Campbell County and Municipal Planning and Zoning Commission and Its Members v. David Armstrong
Court of Appeals of Kentucky · Decided March 14, 2025 · Karem

Campbell County and Municipal Planning and Zoning Commission and Its Members v. David Armstrong

Opinion

RENDERED: MARCH 14, 2025; 10:00 A.M.

NOT TO BE PUBLISHED Commonwealth of Kentucky Court of Appeals NO. 2023-CA-0409-MR

CAMPBELL COUNTY AND MUNICIPAL PLANNING AND ZONING COMMISSION AND ITS MEMBERS, C.J. PETERS, LARRY BARROW, MICHAEL WILLIAMS, ROGER MASON, SHARON HAYNES, TROY FRANZEN, JEFF SCHUCHTER, DENNIS BASS, MARK TURNER, AND JUSTIN VERST, IN THEIR OFFICIAL CAPACITIES; AND THE CAMPBELL COUNTY FISCAL COURT AND ITS MEMBERS, STEVEN PENDERY, JUDGE EXECUTIVE, TOM LAMPE, COMMISSIONER, GEOFF BESSECKER, COUNTY COMMISSIONER, AND BRIAN PAINTER, IN THEIR OFFICIAL AND PERSONAL CAPACITIES APPELLANTS

APPEAL FROM CAMPBELL CIRCUIT COURT v. HONORABLE DANIEL J. ZALLA, JUDGE ACTION NO. 22-CI-00457

DAVE AND JENELLE ARMSTRONG; ANGELA AND STEVEN SIRY; JACKIE AND DON STAHL; ANDREA AND MIKE HOWARD; JEFFREY AND CATHY TOM; CHRISTINA AND PETE NEISES; KATHLEEN VICKERS; MIKE METZGER; ANNA ZINKHORN; MARGARET COOMER; SANDY SNELL; NOEL ROBERTS; TERESE AND HENRY MEEKS; MICHAEL HERINGER AND MARGARET HERINGER; MARONDA HOMES OF CINCINNATI, LLC; MYRTLE BURNS TRUST; IRVIN BURNS TRUST; LYNN CHILELLI; SUSAN CASON; AND LISA BURNS APPELLEES

OPINION VACATING AND REMANDING ** ** ** ** ** BEFORE: EASTON, KAREM, AND TAYLOR, JUDGES.

KAREM, JUDGE: On June 1, 2022, the Campbell County Fiscal Court passed an ordinance rezoning approximately fifty acres of land (“the Burns Farm”) in rural Campbell County. The appellees, opponents of the zoning amendment, initiated an administrative appeal in the Campbell Circuit Court, which set aside the ordinance and remanded the case for further proceedings in the Fiscal Court. The Campbell County and Municipal Planning and Zoning Commission and its members, in their official capacities, and the Campbell County Fiscal Court and its members, in their official and personal capacities (collectively “Campbell County”), brought this appeal from that judgment. Because the appellees’ complaint did not contain the specific factual allegations necessary to invoke the jurisdiction of the circuit court under Kentucky Revised Statutes (“KRS”) 100.347(3), we vacate the circuit court’s opinion and order and remand for entry of an order dismissing the appeal.

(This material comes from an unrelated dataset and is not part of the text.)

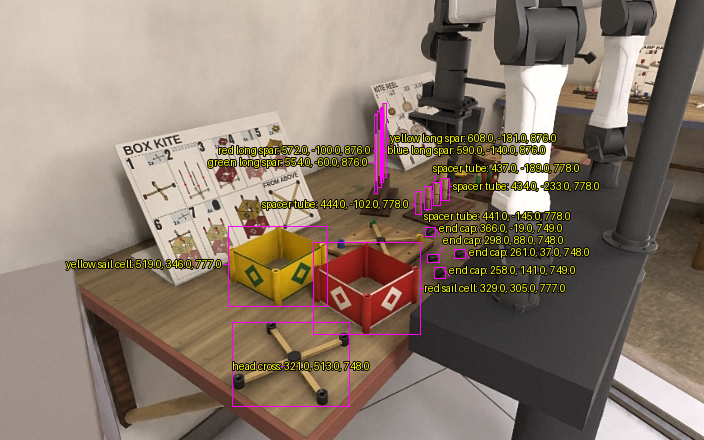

-2- FACTUAL AND PROCEDURAL BACKGROUND The Burns Farm consists of 46.51 acres originally zoned for low- density single-family dwellings on lots of at least one acre. The owners of the Farm, the Myrtle K. Burns Trust, and the Irving M. Burns Trust filed an application for a zoning map amendment to allow Maronda Homes to build a subdivision consisting of 93 single-family homes with a density of two homes per acre.

The Campbell County Planning Commission staff issued a report concluding that the proposed amendment was in accordance with the Campbell County Comprehensive Plan and recommending the Planning Commission approve the amendment and forward it to the Fiscal Court. Opponents of the zoning amendment submitted petitions to the Planning Commission and contacted the Commission directly. Some of these individuals hired an attorney, who incorporated a nonprofit organization, Preserve, Protect, & Keep South Campbell County Rural, LLC, on behalf of his clients.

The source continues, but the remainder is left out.